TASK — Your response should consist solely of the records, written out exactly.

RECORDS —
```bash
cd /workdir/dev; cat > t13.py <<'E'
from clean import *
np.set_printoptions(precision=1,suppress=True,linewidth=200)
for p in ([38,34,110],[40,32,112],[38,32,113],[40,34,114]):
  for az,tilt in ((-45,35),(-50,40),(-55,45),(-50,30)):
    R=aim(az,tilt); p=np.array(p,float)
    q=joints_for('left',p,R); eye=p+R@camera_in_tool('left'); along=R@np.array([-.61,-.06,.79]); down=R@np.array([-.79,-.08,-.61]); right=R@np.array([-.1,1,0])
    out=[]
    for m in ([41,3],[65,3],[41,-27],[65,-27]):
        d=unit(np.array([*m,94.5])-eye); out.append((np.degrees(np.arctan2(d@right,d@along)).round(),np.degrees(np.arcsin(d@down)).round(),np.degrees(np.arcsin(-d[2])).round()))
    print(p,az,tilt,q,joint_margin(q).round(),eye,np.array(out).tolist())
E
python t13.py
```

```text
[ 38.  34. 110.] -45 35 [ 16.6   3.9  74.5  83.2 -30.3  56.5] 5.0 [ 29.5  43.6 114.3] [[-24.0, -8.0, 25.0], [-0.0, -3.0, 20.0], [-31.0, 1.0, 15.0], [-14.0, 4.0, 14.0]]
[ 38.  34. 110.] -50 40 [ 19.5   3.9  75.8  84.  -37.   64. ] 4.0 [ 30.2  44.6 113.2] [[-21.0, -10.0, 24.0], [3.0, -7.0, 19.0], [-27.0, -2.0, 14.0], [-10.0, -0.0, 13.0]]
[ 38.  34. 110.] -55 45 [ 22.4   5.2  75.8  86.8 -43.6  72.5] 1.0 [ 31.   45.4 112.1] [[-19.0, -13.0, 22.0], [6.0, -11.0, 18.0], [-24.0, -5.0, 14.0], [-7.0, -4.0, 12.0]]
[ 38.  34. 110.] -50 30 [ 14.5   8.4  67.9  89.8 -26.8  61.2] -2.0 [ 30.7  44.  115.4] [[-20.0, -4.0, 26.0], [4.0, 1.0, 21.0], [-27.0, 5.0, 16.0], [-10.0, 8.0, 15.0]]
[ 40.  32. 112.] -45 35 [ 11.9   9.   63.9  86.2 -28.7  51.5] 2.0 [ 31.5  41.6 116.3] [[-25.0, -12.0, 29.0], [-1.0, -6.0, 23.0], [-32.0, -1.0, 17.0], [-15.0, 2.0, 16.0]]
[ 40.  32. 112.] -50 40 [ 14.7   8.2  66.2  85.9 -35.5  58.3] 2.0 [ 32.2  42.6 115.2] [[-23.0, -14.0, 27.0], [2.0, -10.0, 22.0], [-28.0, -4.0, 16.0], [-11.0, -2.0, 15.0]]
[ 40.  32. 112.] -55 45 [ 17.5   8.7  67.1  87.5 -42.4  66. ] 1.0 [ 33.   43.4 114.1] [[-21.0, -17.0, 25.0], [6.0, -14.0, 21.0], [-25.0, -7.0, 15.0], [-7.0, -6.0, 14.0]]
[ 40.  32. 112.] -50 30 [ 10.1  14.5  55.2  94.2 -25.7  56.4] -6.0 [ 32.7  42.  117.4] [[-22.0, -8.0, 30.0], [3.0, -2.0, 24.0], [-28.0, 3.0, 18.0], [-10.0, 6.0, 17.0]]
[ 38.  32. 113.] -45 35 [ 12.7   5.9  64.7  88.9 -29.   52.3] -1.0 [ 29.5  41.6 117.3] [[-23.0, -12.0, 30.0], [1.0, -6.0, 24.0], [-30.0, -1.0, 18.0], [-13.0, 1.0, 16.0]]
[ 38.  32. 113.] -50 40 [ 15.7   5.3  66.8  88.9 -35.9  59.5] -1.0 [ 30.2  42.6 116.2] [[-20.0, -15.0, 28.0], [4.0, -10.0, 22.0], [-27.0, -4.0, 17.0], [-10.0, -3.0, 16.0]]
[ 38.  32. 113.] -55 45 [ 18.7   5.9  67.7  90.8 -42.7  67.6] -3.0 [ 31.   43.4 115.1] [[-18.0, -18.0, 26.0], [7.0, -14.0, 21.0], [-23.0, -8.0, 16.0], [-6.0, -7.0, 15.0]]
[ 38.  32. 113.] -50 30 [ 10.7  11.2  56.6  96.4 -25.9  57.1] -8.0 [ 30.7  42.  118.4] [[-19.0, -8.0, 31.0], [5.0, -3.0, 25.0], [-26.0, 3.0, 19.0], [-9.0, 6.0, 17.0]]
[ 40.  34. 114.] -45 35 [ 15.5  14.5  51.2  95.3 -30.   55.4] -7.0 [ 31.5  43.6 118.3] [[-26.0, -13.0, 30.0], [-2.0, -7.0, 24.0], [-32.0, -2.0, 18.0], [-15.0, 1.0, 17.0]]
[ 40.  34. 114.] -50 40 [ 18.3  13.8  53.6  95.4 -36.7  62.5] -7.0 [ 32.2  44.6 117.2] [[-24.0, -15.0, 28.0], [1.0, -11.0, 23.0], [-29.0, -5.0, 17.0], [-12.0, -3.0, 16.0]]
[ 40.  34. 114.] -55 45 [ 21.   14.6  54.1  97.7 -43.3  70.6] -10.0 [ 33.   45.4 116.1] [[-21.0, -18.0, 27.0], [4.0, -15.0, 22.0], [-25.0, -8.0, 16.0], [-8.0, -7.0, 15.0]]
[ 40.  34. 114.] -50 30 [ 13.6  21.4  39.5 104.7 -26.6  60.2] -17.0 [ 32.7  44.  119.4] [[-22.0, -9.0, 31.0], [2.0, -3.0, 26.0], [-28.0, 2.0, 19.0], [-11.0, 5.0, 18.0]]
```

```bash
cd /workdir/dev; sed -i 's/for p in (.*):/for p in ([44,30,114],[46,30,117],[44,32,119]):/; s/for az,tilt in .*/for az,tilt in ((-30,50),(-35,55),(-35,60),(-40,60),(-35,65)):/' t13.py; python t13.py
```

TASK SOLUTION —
```bash
cd /workdir/dev; cat > t13.py <<'E'
from clean import *
np.set_printoptions(precision=1,suppress=True,linewidth=200)
for p in ([38,34,110],[40,32,112],[38,32,113],[40,34,114]):
  for az,tilt in ((-45,35),(-50,40),(-55,45),(-50,30)):
    R=aim(az,tilt); p=np.array(p,float)
    q=joints_for('left',p,R); eye=p+R@camera_in_tool('left'); along=R@np.array([-.61,-.06,.79]); down=R@np.array([-.79,-.08,-.61]); right=R@np.array([-.1,1,0])
    out=[]
    for m in ([41,3],[65,3],[41,-27],[65,-27]):
        d=unit(np.array([*m,94.5])-eye); out.append((np.degrees(np.arctan2(d@right,d@along)).round(),np.degrees(np.arcsin(d@down)).round(),np.degrees(np.arcsin(-d[2])).round()))
    print(p,az,tilt,q,joint_margin(q).round(),eye,np.array(out).tolist())
E
python t13.py
```

```text
[ 38.  34. 110.] -45 35 [ 16.6   3.9  74.5  83.2 -30.3  56.5] 5.0 [ 29.5  43.6 114.3] [[-24.0, -8.0, 25.0], [-0.0, -3.0, 20.0], [-31.0, 1.0, 15.0], [-14.0, 4.0, 14.0]]
[ 38.  34. 110.] -50 40 [ 19.5   3.9  75.8  84.  -37.   64. ] 4.0 [ 30.2  44.6 113.2] [[-21.0, -10.0, 24.0], [3.0, -7.0, 19.0], [-27.0, -2.0, 14.0], [-10.0, -0.0, 13.0]]
[ 38.  34. 110.] -55 45 [ 22.4   5.2  75.8  86.8 -43.6  72.5] 1.0 [ 31.   45.4 112.1] [[-19.0, -13.0, 22.0], [6.0, -11.0, 18.0], [-24.0, -5.0, 14.0], [-7.0, -4.0, 12.0]]
[ 38.  34. 110.] -50 30 [ 14.5   8.4  67.9  89.8 -26.8  61.2] -2.0 [ 30.7  44.  115.4] [[-20.0, -4.0, 26.0], [4.0, 1.0, 21.0], [-27.0, 5.0, 16.0], [-10.0, 8.0, 15.0]]
[ 40.  32. 112.] -45 35 [ 11.9   9.   63.9  86.2 -28.7  51.5] 2.0 [ 31.5  41.6 116.3] [[-25.0, -12.0, 29.0], [-1.0, -6.0, 23.0], [-32.0, -1.0, 17.0], [-15.0, 2.0, 16.0]]
[ 40.  32. 112.] -50 40 [ 14.7   8.2  66.2  85.9 -35.5  58.3] 2.0 [ 32.2  42.6 115.2] [[-23.0, -14.0, 27.0], [2.0, -10.0, 22.0], [-28.0, -4.0, 16.0], [-11.0, -2.0, 15.0]]
[ 40.  32. 112.] -55 45 [ 17.5   8.7  67.1  87.5 -42.4  66. ] 1.0 [ 33.   43.4 114.1] [[-21.0, -17.0, 25.0], [6.0, -14.0, 21.0], [-25.0, -7.0, 15.0], [-7.0, -6.0, 14.0]]
[ 40.  32. 112.] -50 30 [ 10.1  14.5  55.2  94.2 -25.7  56.4] -6.0 [ 32.7  42.  117.4] [[-22.0, -8.0, 30.0], [3.0, -2.0, 24.0], [-28.0, 3.0, 18.0], [-10.0, 6.0, 17.0]]
[ 38.  32. 113.] -45 35 [ 12.7   5.9  64.7  88.9 -29.   52.3] -1.0 [ 29.5  41.6 117.3] [[-23.0, -12.0, 30.0], [1.0, -6.0, 24.0], [-30.0, -1.0, 18.0], [-13.0, 1.0, 16.0]]
[ 38.  32. 113.] -50 40 [ 15.7   5.3  66.8  88.9 -35.9  59.5] -1.0 [ 30.2  42.6 116.2] [[-20.0, -15.0, 28.0], [4.0, -10.0, 22.0], [-27.0, -4.0, 17.0], [-10.0, -3.0, 16.0]]
[ 38.  32. 113.] -55 45 [ 18.7   5.9  67.7  90.8 -42.7  67.6] -3.0 [ 31.   43.4 115.1] [[-18.0, -18.0, 26.0], [7.0, -14.0, 21.0], [-23.0, -8.0, 16.0], [-6.0, -7.0, 15.0]]
[ 38.  32. 113.] -50 30 [ 10.7  11.2  56.6  96.4 -25.9  57.1] -8.0 [ 30.7  42.  118.4] [[-19.0, -8.0, 31.0], [5.0, -3.0, 25.0], [-26.0, 3.0, 19.0], [-9.0, 6.0, 17.0]]
[ 40.  34. 114.] -45 35 [ 15.5  14.5  51.2  95.3 -30.   55.4] -7.0 [ 31.5  43.6 118.3] [[-26.0, -13.0, 30.0], [-2.0, -7.0, 24.0], [-32.0, -2.0, 18.0], [-15.0, 1.0, 17.0]]
[ 40.  34. 114.] -50 40 [ 18.3  13.8  53.6  95.4 -36.7  62.5] -7.0 [ 32.2  44.6 117.2] [[-24.0, -15.0, 28.0], [1.0, -11.0, 23.0], [-29.0, -5.0, 17.0], [-12.0, -3.0, 16.0]]
[ 40.  34. 114.] -55 45 [ 21.   14.6  54.1  97.7 -43.3  70.6] -10.0 [ 33.   45.4 116.1] [[-21.0, -18.0, 27.0], [4.0, -15.0, 22.0], [-25.0, -8.0, 16.0], [-8.0, -7.0, 15.0]]
[ 40.  34. 114.] -50 30 [ 13.6  21.4  39.5 104.7 -26.6  60.2] -17.0 [ 32.7  44.  119.4] [[-22.0, -9.0, 31.0], [2.0, -3.0, 26.0], [-28.0, 2.0, 19.0], [-11.0, 5.0, 18.0]]
```

```bash
cd /workdir/dev; sed -i 's/for p in (.*):/for p in ([44,30,114],[46,30,117],[44,32,119]):/; s/for az,tilt in .*/for az,tilt in ((-30,50),(-35,55),(-35,60),(-40,60),(-35,65)):/' t13.py; python t13.py
```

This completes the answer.